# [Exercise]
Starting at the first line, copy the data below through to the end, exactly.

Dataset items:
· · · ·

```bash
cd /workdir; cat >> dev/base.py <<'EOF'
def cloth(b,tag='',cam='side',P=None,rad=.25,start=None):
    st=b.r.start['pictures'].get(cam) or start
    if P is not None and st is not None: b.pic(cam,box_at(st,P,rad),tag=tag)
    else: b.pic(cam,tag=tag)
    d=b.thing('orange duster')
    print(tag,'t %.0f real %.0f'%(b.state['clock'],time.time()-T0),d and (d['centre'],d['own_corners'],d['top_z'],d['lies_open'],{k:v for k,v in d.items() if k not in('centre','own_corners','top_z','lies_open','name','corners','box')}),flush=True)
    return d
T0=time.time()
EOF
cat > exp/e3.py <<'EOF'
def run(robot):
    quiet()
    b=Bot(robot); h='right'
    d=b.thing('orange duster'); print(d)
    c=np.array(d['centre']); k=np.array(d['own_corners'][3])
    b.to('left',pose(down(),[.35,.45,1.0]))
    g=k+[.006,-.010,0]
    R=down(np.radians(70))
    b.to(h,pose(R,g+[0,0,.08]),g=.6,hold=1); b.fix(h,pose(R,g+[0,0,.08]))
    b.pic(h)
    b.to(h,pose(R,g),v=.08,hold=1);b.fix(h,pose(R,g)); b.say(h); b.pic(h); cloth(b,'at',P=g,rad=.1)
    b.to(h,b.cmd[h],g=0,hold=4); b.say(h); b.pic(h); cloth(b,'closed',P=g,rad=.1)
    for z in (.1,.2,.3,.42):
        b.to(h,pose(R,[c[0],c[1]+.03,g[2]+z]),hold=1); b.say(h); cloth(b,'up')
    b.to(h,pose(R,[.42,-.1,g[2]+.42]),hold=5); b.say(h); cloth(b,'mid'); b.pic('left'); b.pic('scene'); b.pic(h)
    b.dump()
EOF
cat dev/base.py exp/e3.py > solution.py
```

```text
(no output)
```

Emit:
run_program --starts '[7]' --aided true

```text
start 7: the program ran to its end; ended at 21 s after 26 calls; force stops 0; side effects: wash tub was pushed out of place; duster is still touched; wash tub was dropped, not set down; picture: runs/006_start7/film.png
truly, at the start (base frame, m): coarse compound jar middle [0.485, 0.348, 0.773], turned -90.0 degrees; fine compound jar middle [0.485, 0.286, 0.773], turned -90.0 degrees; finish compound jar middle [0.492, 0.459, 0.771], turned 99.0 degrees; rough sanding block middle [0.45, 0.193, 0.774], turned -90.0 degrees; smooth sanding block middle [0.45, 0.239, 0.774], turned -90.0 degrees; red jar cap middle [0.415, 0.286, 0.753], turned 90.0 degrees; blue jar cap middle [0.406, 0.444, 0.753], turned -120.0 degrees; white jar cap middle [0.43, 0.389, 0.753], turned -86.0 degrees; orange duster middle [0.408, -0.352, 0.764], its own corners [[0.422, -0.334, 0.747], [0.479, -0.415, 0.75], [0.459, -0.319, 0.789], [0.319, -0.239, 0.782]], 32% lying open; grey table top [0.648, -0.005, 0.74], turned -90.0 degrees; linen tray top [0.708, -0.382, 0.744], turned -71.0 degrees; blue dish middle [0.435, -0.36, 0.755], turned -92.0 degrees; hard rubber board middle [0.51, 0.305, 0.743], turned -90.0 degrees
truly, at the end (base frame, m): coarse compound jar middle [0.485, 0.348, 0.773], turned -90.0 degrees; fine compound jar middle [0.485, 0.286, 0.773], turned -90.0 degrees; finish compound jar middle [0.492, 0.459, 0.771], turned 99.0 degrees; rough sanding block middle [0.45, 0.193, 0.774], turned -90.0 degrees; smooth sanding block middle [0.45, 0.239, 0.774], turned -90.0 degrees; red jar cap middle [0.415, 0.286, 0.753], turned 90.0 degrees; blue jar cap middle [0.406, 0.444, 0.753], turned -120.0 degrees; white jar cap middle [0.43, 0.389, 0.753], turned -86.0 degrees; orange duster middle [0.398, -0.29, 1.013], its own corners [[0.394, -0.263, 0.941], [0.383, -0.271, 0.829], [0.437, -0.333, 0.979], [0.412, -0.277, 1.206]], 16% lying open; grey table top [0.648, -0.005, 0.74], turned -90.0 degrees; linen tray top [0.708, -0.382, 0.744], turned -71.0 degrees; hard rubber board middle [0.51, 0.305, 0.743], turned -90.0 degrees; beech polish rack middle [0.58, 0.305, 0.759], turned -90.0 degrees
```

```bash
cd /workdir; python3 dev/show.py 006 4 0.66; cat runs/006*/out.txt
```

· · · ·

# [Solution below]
```bash
cd /workdir; cat >> dev/base.py <<'EOF'
def cloth(b,tag='',cam='side',P=None,rad=.25,start=None):
    st=b.r.start['pictures'].get(cam) or start
    if P is not None and st is not None: b.pic(cam,box_at(st,P,rad),tag=tag)
    else: b.pic(cam,tag=tag)
    d=b.thing('orange duster')
    print(tag,'t %.0f real %.0f'%(b.state['clock'],time.time()-T0),d and (d['centre'],d['own_corners'],d['top_z'],d['lies_open'],{k:v for k,v in d.items() if k not in('centre','own_corners','top_z','lies_open','name','corners','box')}),flush=True)
    return d
T0=time.time()
EOF
cat > exp/e3.py <<'EOF'
def run(robot):
    quiet()
    b=Bot(robot); h='right'
    d=b.thing('orange duster'); print(d)
    c=np.array(d['centre']); k=np.array(d['own_corners'][3])
    b.to('left',pose(down(),[.35,.45,1.0]))
    g=k+[.006,-.010,0]
    R=down(np.radians(70))
    b.to(h,pose(R,g+[0,0,.08]),g=.6,hold=1); b.fix(h,pose(R,g+[0,0,.08]))
    b.pic(h)
    b.to(h,pose(R,g),v=.08,hold=1);b.fix(h,pose(R,g)); b.say(h); b.pic(h); cloth(b,'at',P=g,rad=.1)
    b.to(h,b.cmd[h],g=0,hold=4); b.say(h); b.pic(h); cloth(b,'closed',P=g,rad=.1)
    for z in (.1,.2,.3,.42):
        b.to(h,pose(R,[c[0],c[1]+.03,g[2]+z]),hold=1); b.say(h); cloth(b,'up')
    b.to(h,pose(R,[.42,-.1,g[2]+.42]),hold=5); b.say(h); cloth(b,'mid'); b.pic('left'); b.pic('scene'); b.pic(h)
    b.dump()
EOF
cat dev/base.py exp/e3.py > solution.py
```

```text
(no output)
```

Emit:
run_program --starts '[7]' --aided true

```text
start 7: the program ran to its end; ended at 21 s after 26 calls; force stops 0; side effects: wash tub was pushed out of place; duster is still touched; wash tub was dropped, not set down; picture: runs/006_start7/film.png
truly, at the start (base frame, m): coarse compound jar middle [0.485, 0.348, 0.773], turned -90.0 degrees; fine compound jar middle [0.485, 0.286, 0.773], turned -90.0 degrees; finish compound jar middle [0.492, 0.459, 0.771], turned 99.0 degrees; rough sanding block middle [0.45, 0.193, 0.774], turned -90.0 degrees; smooth sanding block middle [0.45, 0.239, 0.774], turned -90.0 degrees; red jar cap middle [0.415, 0.286, 0.753], turned 90.0 degrees; blue jar cap middle [0.406, 0.444, 0.753], turned -120.0 degrees; white jar cap middle [0.43, 0.389, 0.753], turned -86.0 degrees; orange duster middle [0.408, -0.352, 0.764], its own corners [[0.422, -0.334, 0.747], [0.479, -0.415, 0.75], [0.459, -0.319, 0.789], [0.319, -0.239, 0.782]], 32% lying open; grey table top [0.648, -0.005, 0.74], turned -90.0 degrees; linen tray top [0.708, -0.382, 0.744], turned -71.0 degrees; blue dish middle [0.435, -0.36, 0.755], turned -92.0 degrees; hard rubber board middle [0.51, 0.305, 0.743], turned -90.0 degrees
truly, at the end (base frame, m): coarse compound jar middle [0.485, 0.348, 0.773], turned -90.0 degrees; fine compound jar middle [0.485, 0.286, 0.773], turned -90.0 degrees; finish compound jar middle [0.492, 0.459, 0.771], turned 99.0 degrees; rough sanding block middle [0.45, 0.193, 0.774], turned -90.0 degrees; smooth sanding block middle [0.45, 0.239, 0.774], turned -90.0 degrees; red jar cap middle [0.415, 0.286, 0.753], turned 90.0 degrees; blue jar cap middle [0.406, 0.444, 0.753], turned -120.0 degrees; white jar cap middle [0.43, 0.389, 0.753], turned -86.0 degrees; orange duster middle [0.398, -0.29, 1.013], its own corners [[0.394, -0.263, 0.941], [0.383, -0.271, 0.829], [0.437, -0.333, 0.979], [0.412, -0.277, 1.206]], 16% lying open; grey table top [0.648, -0.005, 0.74], turned -90.0 degrees; linen tray top [0.708, -0.382, 0.744], turned -71.0 degrees; hard rubber board middle [0.51, 0.305, 0.743], turned -90.0 degrees; beech polish rack middle [0.58, 0.305, 0.759], turned -90.0 degrees
```

```bash
cd /workdir; python3 dev/show.py 006 4 0.66; cat runs/006*/out.txt
```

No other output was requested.